La realidad de muchas familias dista de esa imagen festiva. Hay padres que lo entregan todo para garantizarles a sus hijos lo indispensable; madres y abuelos que recorren distintos lugares en busca de un par de zapatos o de una libreta; hogares donde se prioriza la alimentación de los pequeños, aunque ello implique renunciar a otras necesidades. Hay estudiantes que enfrentan carencias silenciosas y universitarios que asisten a clases con hambre, intentando sostener sus estudios en medio de una precariedad que no debería formar parte de la vida académica.

No se trata de desconocer la importancia de la educación cubana ni de restar valor al trabajo de los docentes. Precisamente porque la educación es un derecho esencial y un pilar de la sociedad, debe hablarse con honestidad sobre los problemas que la afectan. La vocación de los maestros no puede sustituir indefinidamente los recursos, la alimentación, la electricidad, el transporte y las condiciones dignas que necesitan las escuelas y los estudiantes.

El inicio del curso escolar también debería ser una oportunidad para escuchar las preocupaciones de las familias y responder con hechos. Los niños y jóvenes no solo necesitan aulas abiertas: necesitan poder llegar a ellas en condiciones adecuadas, estudiar sin hambre, descansar, contar con materiales y sentirse protegidos. Los educadores, por su parte, merecen respaldo, reconocimiento y mejores condiciones para realizar una labor decisiva.

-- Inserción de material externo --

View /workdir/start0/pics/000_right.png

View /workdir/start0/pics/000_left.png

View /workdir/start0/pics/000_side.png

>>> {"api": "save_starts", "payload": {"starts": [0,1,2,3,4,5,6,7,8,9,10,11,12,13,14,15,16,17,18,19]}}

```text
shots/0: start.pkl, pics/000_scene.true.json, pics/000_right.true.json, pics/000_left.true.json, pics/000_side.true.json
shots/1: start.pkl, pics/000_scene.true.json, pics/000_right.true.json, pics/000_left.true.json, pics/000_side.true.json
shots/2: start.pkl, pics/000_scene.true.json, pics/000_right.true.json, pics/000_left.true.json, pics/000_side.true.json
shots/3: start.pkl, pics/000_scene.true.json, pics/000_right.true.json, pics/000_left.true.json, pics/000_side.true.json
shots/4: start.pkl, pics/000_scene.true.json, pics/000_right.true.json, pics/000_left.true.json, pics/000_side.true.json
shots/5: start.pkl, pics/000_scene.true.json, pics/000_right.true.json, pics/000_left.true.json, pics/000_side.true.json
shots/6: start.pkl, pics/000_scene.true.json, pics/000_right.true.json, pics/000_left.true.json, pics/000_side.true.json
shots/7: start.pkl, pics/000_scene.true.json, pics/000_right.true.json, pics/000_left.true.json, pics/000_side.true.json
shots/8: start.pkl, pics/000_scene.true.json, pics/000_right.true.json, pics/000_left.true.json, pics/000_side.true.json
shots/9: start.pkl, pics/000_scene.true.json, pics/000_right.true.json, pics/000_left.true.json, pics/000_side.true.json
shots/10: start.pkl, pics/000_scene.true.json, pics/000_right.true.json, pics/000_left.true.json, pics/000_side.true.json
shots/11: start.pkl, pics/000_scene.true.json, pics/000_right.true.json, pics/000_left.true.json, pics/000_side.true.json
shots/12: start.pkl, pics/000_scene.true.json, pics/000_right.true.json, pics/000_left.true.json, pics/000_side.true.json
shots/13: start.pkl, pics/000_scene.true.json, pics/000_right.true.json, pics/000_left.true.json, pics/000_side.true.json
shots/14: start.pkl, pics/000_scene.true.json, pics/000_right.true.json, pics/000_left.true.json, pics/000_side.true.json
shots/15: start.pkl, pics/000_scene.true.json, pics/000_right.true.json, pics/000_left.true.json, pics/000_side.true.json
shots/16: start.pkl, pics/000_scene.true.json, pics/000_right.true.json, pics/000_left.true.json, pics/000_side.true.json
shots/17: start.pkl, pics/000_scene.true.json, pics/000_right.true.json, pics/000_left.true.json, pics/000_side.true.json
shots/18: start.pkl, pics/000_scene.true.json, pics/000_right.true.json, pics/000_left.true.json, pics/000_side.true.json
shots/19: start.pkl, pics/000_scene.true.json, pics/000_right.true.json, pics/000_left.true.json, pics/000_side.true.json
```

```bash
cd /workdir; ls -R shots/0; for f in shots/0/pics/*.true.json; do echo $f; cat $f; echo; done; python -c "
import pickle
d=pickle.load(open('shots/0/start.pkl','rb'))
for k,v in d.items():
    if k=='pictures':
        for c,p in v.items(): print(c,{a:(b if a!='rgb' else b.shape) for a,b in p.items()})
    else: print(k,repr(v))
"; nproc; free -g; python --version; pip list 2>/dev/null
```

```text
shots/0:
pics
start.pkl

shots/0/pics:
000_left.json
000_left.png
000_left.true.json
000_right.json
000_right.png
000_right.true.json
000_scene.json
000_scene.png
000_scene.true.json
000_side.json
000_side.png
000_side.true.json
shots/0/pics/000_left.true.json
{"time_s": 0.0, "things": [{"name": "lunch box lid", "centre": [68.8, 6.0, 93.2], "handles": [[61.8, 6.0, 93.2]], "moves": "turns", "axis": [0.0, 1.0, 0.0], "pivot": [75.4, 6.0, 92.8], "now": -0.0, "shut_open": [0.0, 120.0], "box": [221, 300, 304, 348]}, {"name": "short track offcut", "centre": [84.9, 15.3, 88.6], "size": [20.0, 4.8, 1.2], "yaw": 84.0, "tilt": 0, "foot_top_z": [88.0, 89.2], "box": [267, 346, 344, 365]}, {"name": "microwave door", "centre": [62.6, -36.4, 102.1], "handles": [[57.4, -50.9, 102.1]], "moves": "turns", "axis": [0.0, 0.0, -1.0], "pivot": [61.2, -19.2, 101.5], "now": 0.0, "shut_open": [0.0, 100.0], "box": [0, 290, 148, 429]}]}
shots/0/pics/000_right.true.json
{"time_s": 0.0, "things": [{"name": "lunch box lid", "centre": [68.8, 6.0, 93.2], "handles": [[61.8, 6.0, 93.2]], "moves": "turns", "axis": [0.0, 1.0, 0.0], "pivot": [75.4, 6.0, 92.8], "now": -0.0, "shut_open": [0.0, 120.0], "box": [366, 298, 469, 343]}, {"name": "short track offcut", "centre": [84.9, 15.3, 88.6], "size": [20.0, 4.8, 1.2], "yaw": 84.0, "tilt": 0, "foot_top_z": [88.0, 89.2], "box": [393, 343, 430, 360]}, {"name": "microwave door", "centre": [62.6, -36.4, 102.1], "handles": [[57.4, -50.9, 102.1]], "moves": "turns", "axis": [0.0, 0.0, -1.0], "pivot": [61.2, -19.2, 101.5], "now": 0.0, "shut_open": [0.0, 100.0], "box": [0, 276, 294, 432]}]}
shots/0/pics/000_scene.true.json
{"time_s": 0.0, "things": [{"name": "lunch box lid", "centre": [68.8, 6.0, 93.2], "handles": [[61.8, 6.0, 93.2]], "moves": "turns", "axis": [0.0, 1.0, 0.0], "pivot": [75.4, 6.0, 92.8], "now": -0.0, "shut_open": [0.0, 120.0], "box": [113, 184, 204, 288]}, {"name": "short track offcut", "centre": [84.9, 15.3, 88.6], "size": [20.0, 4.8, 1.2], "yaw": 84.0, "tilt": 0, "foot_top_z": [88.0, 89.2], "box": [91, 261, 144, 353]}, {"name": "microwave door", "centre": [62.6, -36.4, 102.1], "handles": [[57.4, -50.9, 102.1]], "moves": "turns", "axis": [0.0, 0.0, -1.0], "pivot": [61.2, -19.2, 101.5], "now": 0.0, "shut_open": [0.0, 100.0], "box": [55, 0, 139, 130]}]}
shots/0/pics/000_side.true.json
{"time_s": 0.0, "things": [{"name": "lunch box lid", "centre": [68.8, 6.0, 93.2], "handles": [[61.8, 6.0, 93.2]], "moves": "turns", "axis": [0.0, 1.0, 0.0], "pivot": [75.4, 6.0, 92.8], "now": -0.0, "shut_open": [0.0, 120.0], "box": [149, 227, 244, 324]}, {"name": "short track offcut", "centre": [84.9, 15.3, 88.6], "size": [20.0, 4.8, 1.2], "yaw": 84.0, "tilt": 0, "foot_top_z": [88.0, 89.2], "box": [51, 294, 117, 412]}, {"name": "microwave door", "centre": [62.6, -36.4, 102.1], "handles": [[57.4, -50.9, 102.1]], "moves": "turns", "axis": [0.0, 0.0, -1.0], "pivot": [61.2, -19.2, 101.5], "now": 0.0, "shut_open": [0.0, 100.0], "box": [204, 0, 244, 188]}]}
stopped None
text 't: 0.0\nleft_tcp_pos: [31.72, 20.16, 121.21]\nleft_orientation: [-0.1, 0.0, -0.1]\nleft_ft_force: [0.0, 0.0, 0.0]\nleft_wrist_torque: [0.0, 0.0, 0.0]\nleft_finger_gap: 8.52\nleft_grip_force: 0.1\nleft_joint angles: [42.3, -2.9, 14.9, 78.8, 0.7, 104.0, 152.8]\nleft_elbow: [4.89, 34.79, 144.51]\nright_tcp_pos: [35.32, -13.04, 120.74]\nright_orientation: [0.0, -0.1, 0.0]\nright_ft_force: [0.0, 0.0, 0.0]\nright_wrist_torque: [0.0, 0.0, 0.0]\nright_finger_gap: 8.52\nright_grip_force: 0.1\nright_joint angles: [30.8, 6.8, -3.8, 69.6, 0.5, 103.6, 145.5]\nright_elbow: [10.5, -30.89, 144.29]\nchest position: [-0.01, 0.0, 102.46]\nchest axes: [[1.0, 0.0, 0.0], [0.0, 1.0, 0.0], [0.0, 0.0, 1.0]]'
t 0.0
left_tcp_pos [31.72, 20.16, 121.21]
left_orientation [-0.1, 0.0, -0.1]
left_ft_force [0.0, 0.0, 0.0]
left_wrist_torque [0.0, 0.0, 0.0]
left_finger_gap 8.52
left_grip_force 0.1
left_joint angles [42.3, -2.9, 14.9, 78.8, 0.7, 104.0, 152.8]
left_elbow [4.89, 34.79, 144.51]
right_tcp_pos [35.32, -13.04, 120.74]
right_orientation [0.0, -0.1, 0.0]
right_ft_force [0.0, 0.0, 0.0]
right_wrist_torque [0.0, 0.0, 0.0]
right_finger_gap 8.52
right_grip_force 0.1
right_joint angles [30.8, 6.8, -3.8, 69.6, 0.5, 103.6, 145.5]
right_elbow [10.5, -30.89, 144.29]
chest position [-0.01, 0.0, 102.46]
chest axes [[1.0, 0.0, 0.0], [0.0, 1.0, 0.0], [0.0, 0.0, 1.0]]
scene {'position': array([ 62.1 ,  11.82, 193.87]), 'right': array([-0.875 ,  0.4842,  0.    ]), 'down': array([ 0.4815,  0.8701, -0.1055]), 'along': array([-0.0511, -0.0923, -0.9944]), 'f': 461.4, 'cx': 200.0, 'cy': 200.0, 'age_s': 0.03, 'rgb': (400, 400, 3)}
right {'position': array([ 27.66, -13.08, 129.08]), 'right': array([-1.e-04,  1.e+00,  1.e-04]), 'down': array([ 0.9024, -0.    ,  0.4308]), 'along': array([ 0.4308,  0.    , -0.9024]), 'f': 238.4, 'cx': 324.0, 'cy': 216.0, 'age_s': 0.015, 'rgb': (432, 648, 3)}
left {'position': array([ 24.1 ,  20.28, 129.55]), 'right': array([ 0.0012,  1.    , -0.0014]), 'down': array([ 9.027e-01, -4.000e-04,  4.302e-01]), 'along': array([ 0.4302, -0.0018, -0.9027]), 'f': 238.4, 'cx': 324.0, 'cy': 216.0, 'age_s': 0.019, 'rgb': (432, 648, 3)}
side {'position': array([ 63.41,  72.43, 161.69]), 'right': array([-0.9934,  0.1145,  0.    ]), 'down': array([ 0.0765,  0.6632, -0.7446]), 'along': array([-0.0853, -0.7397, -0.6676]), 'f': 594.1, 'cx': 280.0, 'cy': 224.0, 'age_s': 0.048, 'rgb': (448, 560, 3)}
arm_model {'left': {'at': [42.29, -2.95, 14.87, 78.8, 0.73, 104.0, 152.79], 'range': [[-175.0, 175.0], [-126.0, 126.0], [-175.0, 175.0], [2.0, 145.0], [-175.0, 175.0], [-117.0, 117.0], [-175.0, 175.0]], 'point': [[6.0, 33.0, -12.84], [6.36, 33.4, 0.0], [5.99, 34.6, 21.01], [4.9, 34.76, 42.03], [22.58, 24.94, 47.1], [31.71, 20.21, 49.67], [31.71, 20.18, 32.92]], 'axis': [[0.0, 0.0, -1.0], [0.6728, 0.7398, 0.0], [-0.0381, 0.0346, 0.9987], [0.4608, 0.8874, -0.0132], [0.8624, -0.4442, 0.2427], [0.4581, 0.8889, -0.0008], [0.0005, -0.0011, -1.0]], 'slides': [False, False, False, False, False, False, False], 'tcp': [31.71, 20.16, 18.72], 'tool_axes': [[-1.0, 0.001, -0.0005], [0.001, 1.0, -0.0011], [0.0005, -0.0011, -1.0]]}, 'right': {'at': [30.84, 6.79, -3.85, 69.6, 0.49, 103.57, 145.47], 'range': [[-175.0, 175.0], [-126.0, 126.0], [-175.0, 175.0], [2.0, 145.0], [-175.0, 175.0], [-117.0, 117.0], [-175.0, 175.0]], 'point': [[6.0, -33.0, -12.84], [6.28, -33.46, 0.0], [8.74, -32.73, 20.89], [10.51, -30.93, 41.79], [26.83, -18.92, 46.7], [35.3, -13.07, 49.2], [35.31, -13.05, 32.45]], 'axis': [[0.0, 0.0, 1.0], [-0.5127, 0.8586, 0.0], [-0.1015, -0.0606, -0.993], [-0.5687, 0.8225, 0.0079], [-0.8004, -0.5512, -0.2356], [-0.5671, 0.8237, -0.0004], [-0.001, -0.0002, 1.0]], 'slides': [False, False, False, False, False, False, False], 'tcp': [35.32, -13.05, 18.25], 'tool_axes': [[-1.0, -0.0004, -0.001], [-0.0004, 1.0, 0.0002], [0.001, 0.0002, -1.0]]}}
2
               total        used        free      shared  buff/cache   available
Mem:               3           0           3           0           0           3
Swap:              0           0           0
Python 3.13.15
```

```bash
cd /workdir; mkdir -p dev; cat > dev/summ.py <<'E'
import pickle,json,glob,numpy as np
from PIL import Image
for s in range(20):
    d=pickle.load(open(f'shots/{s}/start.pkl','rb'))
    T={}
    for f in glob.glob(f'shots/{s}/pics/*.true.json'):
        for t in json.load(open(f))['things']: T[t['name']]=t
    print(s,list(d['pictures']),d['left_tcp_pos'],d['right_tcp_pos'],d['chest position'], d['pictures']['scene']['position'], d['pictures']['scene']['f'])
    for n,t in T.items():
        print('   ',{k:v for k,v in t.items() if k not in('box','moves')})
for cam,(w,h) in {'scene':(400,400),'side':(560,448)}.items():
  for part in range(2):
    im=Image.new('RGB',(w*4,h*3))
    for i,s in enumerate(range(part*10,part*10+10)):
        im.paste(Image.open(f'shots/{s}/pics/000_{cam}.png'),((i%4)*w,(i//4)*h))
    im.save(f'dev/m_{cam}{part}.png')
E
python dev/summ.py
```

A pesar de todo, el primero de septiembre volverán a abrirse las puertas de las escuelas. Volverán los uniformes, los cuadernos, las voces infantiles y el empeño de quienes siguen creyendo en el valor de aprender. Muchas familias harán un esfuerzo extraordinario para que sus hijos no abandonen sus metas. Muchos estudiantes continuarán adelante, incluso cuando las circunstancias parezcan decirles lo contrario.

Esa voluntad merece respeto, pero también respuestas. La resistencia de las familias y la entrega de los docentes no deben utilizarse para ocultar las carencias ni para presentar como normal lo que constituye una dificultad seria. La educación no puede sostenerse únicamente sobre sacrificios individuales.

El nuevo curso escolar llega, entonces, entre expectativas y preocupaciones. No será una gran fiesta para todos si las aulas y los hogares continúan enfrentando apagones, escasez, precios inalcanzables y estudiantes con necesidades básicas insatisfechas. Pero sí puede convertirse en una oportunidad para reafirmar algo fundamental: educar a nuestros niños y jóvenes es una responsabilidad colectiva y una prioridad que no admite abandono.

Porque, pese a todo, la educación sigue siendo uno de los pilares esenciales del futuro de Cuba. Defenderla significa garantizar mucho más que la apertura de las escuelas: significa crear las condiciones para que cada niño, adolescente y joven pueda aprender, alimentarse, descansar y avanzar con dignidad.